By Lisa Mascaro and Noah Bierman -Tribune Washington Bureau
California State University Chancellor Timothy White released a statement recently encouraging eligible students with Deferred Action for Childhood Arrivals, or DACA, to submit a renewal application before Oct. 5.
On Sept. 5, U.S. Attorney General Jeff Sessions announced DACA would be phased out over the next six months.
“Renewal of your DACA status may be your only opportunity to obtain an additional two years of deportation protection and legal work authorization,” White said.
On Sunday evening, about 200 people protested in support of the DACA program Fresno’s Tower District. The organizer, Sophia Bautista, is a Fresno City College student.
“It’s a really politically charged issue, but I don’t think it’s partisan as all,” she said about President Donald Trump reportedly working with Democrats to reach an agreement to secure the program’s future.
On Sept. 13, Democratic leaders said they had reached an agreement with Trump to provide legal status for 800,000 immigrants with DACA who came to the country illegally as children, part of a package that would include border security but not money for a wall on the Mexican border.

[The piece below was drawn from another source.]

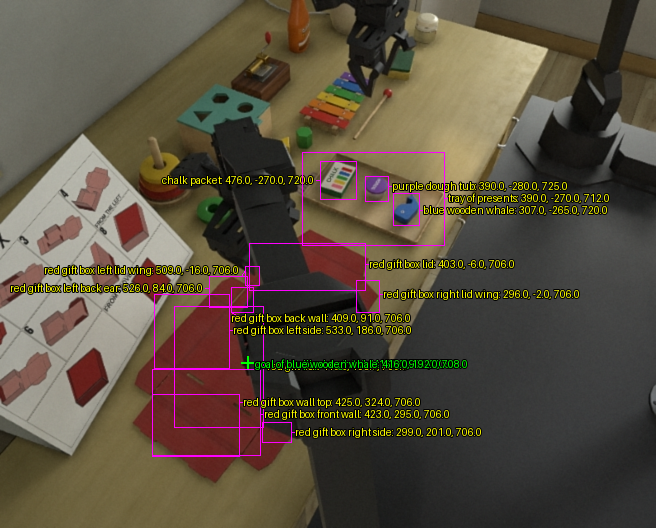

The deal would need to be approved by Congress. But it could provide further momentum to a budding movement toward bipartisanship that began when Trump reached a fiscal agreement with Democrats to keep the government open to early December and authorize enough borrowing to pay the nation’s debts.
House Minority Leader Nancy Pelosi of California and Senate Minority Leader Chuck Schumer of New York said in a joint statement that the two sides agreed to write into law protections from deportation for the so-called Dreamers, which would be incorporated into a broader measure that would beef up border security.
Pelosi and Schumer said the deal would not include Trump’s signature promise to build a border wall, loathed by Democrats. But White House Press Secretary Sarah Huckabee Sanders issued a Twitter statement denying that the wall was excluded from an agreement to replace DACA.
“While DACA and border security were both discussed, excluding the wall was certainly not agreed to,” Sanders wrote.
However, the administration has indicated in recent days that Trump would be open to pursuing border wall money in separate legislation to avoid holding up a bill to help immigrants under DACA, and Democrats were adamant that Trump had agreed.
“The President made clear he would continue pushing the wall, just not as part of this agreement,” tweeted Schumer spokesman Matt House.
Jessica Johnson and Daniel Avalos contributed to this story.